I haven’t mentioned this yet because I wanted to wait and see what would happen, but back in June when Obama swatted that fly I thought we were all done for.

Because that’s the way it happened in the Timeline I remember.

Unbeknownst to humanity, the United Planetary Commision had sent an envoy to address the new President of the most powerful nation on earth.  They basically wanted to ask if we’d like to join them and share in their free energy and environmental rehabilitation technologies.

Unfortunately, the ambassador they sent was a Venutian (not from our planet Venus, but from the planet Venus in the Delta Sector), and Venutians happen to resemble what on earth we call flies.

So you can see what happened.

The galaxy was divided on whether they should just wipe us off the map, with half of them arguing that it was an innocent mistake and the other half arguing that any species that still whimsically murders it’s fellow planetary inhabitants doesn’t deserve to live anyway.

In the end it was decided just to leave us to our own devices, and the planet quickly went to shit just like it would have if they had never interceeded.  That part I’m pretty sure is still going to happen.  At least that’s what your scientists are saying.

There were also some other rogue aliens not affiliated with the Federation who came back in later to make things interesting, but that’s another story.

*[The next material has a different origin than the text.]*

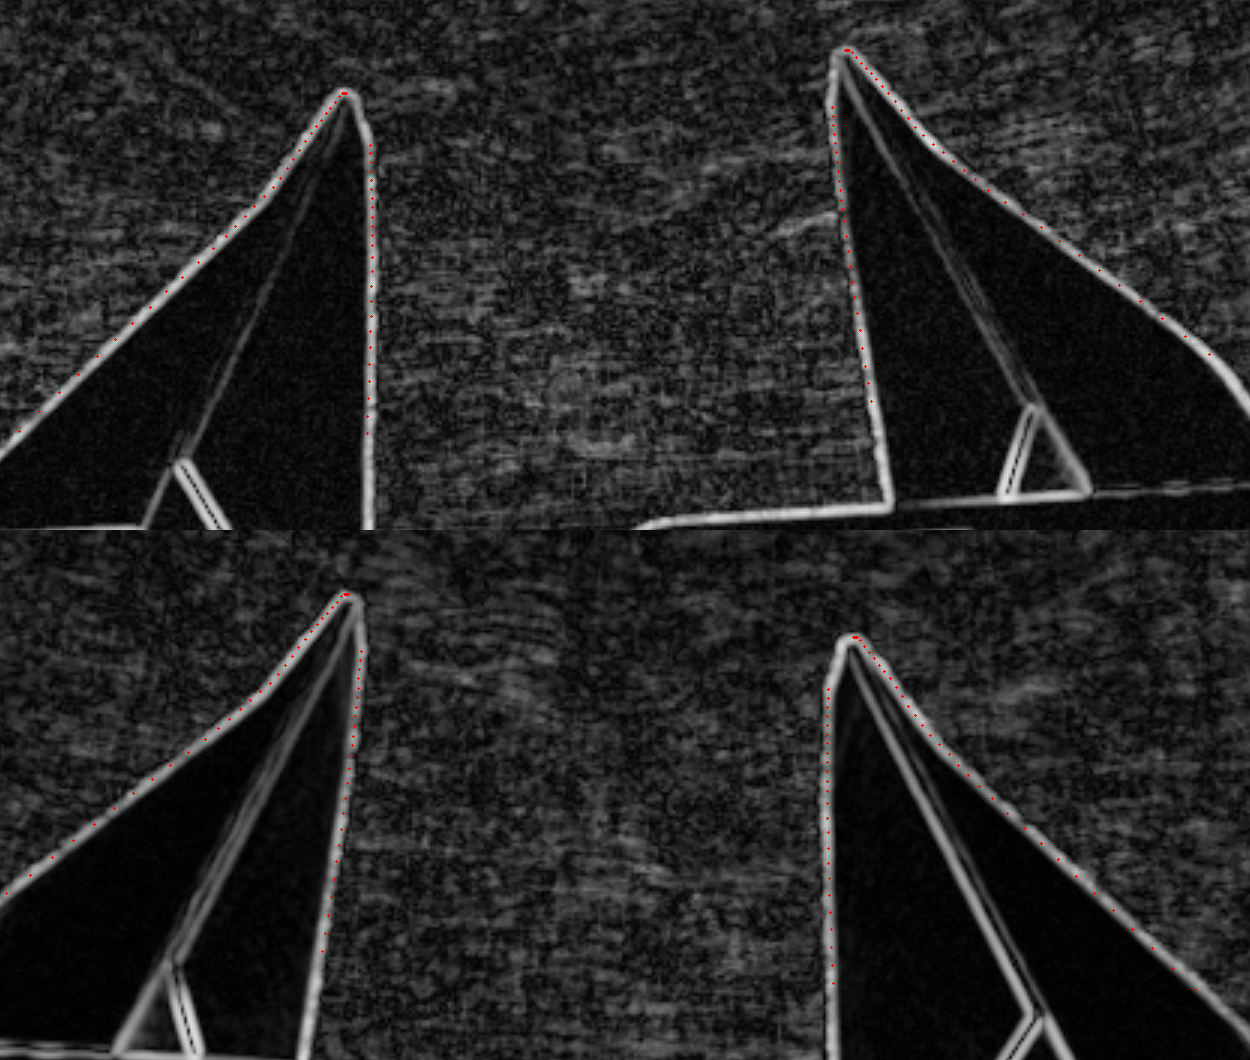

Anyway, the damage had been done and the Universe fell into an unprecedented and destructive civil war, all over Obama killing what he thought was just a fly.

But unbeknownst to them, the Russians (not the Russians of Earth, but the Russians of Tiberius) had constructed a Dr. Strangelove-style Doomsday Machine, designed to begin tearing the Universe to shreds by distorting the Space-Time Continuum through certain patented manipulations in the 17th dimension.  It had something to do with banjo strings and dissonance.  And it was set to go off in the event of a Univeral Civil War.

Their plan was to preserve the Univeral peace, but the war started before they were able to tell anybody.  And by the time they did it was already too late.  Apparently they weren’t going to say anything at that point, but they decided it didn’t matter anyway so they might as well ‘fess up.

Everyone blamed it on Obama.  The event was referred to as “The Blunder Felt ‘Round the Universe”.

And then the world ended.

At least I assume it did.

I didn’t stick around to find out.

 

So anyway, none of that has happened here.

Unfortunately that’s little consolation to me, because I’m still stuck here on this planet which is by all appearances soon to become the same hellhole I remember from The Future, or something similar.

I don’t know if there’s a Planetary Federation or not in this Universe.  And if there is, I don’t know that they’d be able or even willing to help us out of our mess.

The Future is always an open book.  Though if you read it carefully you should be able to already see some of the pages filling in.

posted by Spamrider at 3:51 pm  

Monday, September 7, 2009

Charlton Heston RIP

I’ve been reading up on this Timeline’s version of Charlton Heston.

Amazing how things can be so similar but yet so different.

Moses, indeed.

posted by Spamrider at 2:32 pm  

Sunday, September 6, 2009

The Future of Charlton Heston

I was just looking up “Soylent Green” to see if it had been invented yet, and I found out they actually made a movie out of it starring Charlton Heston.

If that doesn’t beat all.

No matter how much I think I may have gotten used to this Time-Space Rift thing, invariably something like this will come along and throw me for a loop.

In the world I remember, Charlton Heston starred in a movie about viscious apes who had taken over the planet in the future.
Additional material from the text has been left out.